Here are the key use cases of Edge AI: 

  • Health Care: You can use Edge AI to build intelligent health care systems that can detect anomalies and provide real-time alerts, especially during medical emergencies, facilitate faster data processing and enable information to be shared quickly between health care professionals. 
  • Manufacturing: Edge AI has transformed the manufacturing industry by increasing productivity, efficiency, quality control and supply chain analytics.
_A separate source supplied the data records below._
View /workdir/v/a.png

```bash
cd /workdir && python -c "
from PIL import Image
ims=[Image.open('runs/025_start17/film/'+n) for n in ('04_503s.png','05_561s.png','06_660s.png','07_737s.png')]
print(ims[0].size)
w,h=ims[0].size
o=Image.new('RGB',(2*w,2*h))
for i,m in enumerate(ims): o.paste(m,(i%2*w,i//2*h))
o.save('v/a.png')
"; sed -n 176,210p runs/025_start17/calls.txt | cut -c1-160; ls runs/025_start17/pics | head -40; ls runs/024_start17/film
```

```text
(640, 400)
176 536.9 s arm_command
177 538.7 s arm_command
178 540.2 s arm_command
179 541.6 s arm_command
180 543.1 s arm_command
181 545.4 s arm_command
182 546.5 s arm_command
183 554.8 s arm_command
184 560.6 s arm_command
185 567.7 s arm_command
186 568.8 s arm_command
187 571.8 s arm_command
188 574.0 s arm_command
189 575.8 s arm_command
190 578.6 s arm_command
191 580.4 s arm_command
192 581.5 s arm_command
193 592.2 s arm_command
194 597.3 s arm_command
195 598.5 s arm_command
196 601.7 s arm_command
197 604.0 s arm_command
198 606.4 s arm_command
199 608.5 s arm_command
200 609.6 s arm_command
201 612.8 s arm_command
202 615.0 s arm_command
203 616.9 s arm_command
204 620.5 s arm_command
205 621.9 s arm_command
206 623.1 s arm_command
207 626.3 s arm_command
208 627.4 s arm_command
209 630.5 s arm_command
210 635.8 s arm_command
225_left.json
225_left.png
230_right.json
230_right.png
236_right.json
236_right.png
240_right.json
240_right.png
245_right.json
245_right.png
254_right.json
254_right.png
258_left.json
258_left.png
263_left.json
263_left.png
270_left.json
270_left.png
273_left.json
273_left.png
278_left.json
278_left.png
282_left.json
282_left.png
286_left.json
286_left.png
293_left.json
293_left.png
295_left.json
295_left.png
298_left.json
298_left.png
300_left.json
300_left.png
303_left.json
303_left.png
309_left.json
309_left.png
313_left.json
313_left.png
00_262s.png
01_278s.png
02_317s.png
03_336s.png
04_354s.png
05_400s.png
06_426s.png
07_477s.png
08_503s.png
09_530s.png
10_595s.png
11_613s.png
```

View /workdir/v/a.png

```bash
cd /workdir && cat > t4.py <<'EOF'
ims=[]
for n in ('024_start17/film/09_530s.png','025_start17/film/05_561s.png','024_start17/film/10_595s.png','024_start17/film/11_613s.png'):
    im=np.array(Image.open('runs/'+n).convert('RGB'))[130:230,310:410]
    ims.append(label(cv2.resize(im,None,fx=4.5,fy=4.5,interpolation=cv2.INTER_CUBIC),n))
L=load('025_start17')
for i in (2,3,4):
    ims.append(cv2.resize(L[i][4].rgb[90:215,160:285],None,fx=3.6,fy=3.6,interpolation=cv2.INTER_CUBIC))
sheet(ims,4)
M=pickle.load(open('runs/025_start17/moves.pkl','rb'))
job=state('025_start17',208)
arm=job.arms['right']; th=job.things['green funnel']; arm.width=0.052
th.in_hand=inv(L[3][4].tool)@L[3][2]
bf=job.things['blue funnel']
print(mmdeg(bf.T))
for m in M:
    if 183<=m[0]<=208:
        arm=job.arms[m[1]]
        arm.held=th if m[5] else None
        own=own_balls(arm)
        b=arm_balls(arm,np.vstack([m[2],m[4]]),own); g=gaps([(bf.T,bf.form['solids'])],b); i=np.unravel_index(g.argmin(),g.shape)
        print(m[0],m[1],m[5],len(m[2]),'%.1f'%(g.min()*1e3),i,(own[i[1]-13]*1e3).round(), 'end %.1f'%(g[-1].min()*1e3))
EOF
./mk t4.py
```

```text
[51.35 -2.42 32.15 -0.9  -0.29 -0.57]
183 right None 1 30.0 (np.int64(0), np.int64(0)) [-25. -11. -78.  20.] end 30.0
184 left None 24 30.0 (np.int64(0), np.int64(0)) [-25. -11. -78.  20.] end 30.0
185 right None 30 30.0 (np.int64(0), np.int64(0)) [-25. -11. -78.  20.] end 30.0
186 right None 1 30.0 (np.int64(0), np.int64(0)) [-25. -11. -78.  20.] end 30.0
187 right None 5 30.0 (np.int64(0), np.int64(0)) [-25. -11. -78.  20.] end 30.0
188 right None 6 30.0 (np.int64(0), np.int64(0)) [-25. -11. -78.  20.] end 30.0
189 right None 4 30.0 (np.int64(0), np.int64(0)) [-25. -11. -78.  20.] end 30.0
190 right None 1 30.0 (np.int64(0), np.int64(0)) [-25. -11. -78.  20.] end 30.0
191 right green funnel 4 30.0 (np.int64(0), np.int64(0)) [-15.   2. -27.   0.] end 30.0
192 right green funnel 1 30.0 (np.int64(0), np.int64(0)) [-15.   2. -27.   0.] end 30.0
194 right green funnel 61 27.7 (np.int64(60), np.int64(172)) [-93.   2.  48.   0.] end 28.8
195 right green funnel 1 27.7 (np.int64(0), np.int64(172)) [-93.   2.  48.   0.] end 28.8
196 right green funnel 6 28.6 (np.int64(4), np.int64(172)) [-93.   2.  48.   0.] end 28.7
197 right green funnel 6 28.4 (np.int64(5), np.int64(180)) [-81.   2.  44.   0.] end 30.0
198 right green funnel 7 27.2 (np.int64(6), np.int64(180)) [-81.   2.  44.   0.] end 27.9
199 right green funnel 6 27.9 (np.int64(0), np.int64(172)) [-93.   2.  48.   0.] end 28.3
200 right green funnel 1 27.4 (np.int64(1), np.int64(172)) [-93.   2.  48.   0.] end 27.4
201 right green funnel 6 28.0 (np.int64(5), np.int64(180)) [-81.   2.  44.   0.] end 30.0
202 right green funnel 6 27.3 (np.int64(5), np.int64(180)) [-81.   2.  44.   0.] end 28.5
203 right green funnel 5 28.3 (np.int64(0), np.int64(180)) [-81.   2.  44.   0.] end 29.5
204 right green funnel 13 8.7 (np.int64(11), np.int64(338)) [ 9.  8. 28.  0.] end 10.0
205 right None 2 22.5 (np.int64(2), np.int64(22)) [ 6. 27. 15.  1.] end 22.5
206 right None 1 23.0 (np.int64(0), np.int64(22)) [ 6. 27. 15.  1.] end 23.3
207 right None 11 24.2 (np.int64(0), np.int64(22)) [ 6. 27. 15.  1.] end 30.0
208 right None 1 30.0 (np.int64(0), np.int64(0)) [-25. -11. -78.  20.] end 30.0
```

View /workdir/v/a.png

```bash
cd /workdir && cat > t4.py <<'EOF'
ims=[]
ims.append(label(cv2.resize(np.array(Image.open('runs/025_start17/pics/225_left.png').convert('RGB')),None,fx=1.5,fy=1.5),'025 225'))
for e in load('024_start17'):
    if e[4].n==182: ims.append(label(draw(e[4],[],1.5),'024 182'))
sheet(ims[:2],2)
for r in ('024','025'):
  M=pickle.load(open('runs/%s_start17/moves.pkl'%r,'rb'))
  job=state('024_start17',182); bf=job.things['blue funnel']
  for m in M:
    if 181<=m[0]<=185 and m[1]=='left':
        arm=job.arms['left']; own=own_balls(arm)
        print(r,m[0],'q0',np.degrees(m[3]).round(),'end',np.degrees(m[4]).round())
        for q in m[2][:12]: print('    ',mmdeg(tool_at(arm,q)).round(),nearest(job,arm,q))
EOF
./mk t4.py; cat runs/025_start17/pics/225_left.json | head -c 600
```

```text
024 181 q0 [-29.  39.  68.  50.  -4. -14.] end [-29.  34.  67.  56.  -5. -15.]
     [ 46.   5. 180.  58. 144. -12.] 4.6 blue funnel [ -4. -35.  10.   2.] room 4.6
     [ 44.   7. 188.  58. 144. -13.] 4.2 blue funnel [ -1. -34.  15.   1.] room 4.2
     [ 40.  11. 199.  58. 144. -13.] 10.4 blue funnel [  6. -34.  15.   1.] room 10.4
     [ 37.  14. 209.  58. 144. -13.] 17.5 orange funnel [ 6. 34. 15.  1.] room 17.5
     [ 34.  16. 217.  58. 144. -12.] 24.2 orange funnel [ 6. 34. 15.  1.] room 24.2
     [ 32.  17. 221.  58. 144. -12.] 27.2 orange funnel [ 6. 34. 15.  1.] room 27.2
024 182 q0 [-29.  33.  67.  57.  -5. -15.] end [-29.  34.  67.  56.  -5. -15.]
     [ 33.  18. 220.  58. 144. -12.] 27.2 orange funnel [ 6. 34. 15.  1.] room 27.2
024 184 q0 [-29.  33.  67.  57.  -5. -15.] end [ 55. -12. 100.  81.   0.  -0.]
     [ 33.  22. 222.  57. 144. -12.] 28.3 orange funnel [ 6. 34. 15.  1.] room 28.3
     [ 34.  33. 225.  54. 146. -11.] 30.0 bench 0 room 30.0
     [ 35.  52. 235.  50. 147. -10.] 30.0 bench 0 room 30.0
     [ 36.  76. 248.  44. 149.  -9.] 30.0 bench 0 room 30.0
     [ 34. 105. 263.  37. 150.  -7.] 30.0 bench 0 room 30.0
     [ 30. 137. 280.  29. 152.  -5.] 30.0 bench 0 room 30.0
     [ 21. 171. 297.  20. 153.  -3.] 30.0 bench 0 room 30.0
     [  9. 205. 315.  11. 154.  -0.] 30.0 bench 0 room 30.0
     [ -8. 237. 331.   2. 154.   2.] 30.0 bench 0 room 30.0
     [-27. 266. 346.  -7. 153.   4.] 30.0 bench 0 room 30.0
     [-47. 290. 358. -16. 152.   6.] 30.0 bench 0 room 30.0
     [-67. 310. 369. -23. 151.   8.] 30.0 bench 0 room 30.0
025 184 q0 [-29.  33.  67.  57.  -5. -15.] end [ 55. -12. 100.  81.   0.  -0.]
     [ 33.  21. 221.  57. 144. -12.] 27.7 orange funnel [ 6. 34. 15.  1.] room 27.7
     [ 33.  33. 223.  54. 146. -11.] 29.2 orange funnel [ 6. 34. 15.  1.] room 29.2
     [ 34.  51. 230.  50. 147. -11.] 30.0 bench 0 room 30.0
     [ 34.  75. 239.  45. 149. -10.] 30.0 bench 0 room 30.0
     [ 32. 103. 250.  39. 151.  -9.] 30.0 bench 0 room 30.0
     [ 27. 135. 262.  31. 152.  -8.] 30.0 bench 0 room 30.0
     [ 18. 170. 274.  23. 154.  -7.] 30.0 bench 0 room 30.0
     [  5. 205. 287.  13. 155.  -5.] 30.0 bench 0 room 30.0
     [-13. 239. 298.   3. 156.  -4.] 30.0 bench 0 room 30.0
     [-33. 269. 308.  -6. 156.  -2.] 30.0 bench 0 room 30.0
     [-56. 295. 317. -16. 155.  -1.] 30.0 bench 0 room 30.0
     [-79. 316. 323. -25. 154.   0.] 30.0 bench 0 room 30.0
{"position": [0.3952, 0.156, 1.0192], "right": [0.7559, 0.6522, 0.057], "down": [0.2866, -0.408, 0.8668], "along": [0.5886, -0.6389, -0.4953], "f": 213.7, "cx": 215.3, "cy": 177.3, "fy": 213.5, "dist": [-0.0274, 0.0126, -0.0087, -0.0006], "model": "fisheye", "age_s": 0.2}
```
Edge AI-powered sensors can detect issues and generate alerts, helping reduce downtime. 
  • Retail: You can take advantage of Edge AI to analyze customer data in real-time, optimize inventory, provide a better customer experience, reduce inventory losses and deliver targeted promotions. 
  • Smart Homes: You can take advantage of Edge AI to make your homes smarter by using smart devices such as smart speakers, thermostats, cameras, doorbells and more. 

Key Challenges of Edge AI 

There are several challenges in implementing Edge AI: 

  • Ensuring data quality to generate accurate predictions 
  • Security risks due to diverse data and device-level security breaches 
  • Edge devices are constrained by limited processing power compared to the cloud environment 
  • Updating models across various edge devices 

The Future of Edge AI 

The rise of edge computing, the proliferation of IoT devices and advancements in AI and AI-powered technologies in recent times have opened up many possibilities for Edge AI. Thanks to the advancements, Edge AI is becoming more popular and powerful and is being adopted by enterprises worldwide. As a result, industries such as manufacturing, health care and automotive will rely more and more on AI-enabled edge systems for mission-critical work. 

Here’s what we can expect from Edge AI in the coming years: 

  • More smart cities with real-time traffic management 
  • More autonomous drones for logistics and disaster response 
  • More scalable AI ecosystems that can balance workloads between the cloud and the edge seamlessly 

Key Takeaways 

  • Local Data Processing: Edge AI can process data locally, so you get faster responses and  rely less on servers that are far away. 
  • Real-Time Decision-Making: You can use Edge AI to reduce latency, enabling support for mission-critical applications easily. 
  • Efficient and Cost-Effective: When you use Edge AI, you send only insights to the cloud platforms, reducing network bandwidth consumption and operational costs. 
  • Enhanced Privacy and Security: When you use Edge AI, sensitive data can reside on local devices, providing better compliance and lower exposure to breaches. 
  • Applications: Edge AI is transforming many industries, such as health care, autonomous vehicles, manufacturing and smart cities. 
  • Hybrid Architecture: Edge AI uses a hybrid architecture where the cloud is used for model training and storage, and edge devices perform inference at the edge, providing greater autonomy and resilience in real-time.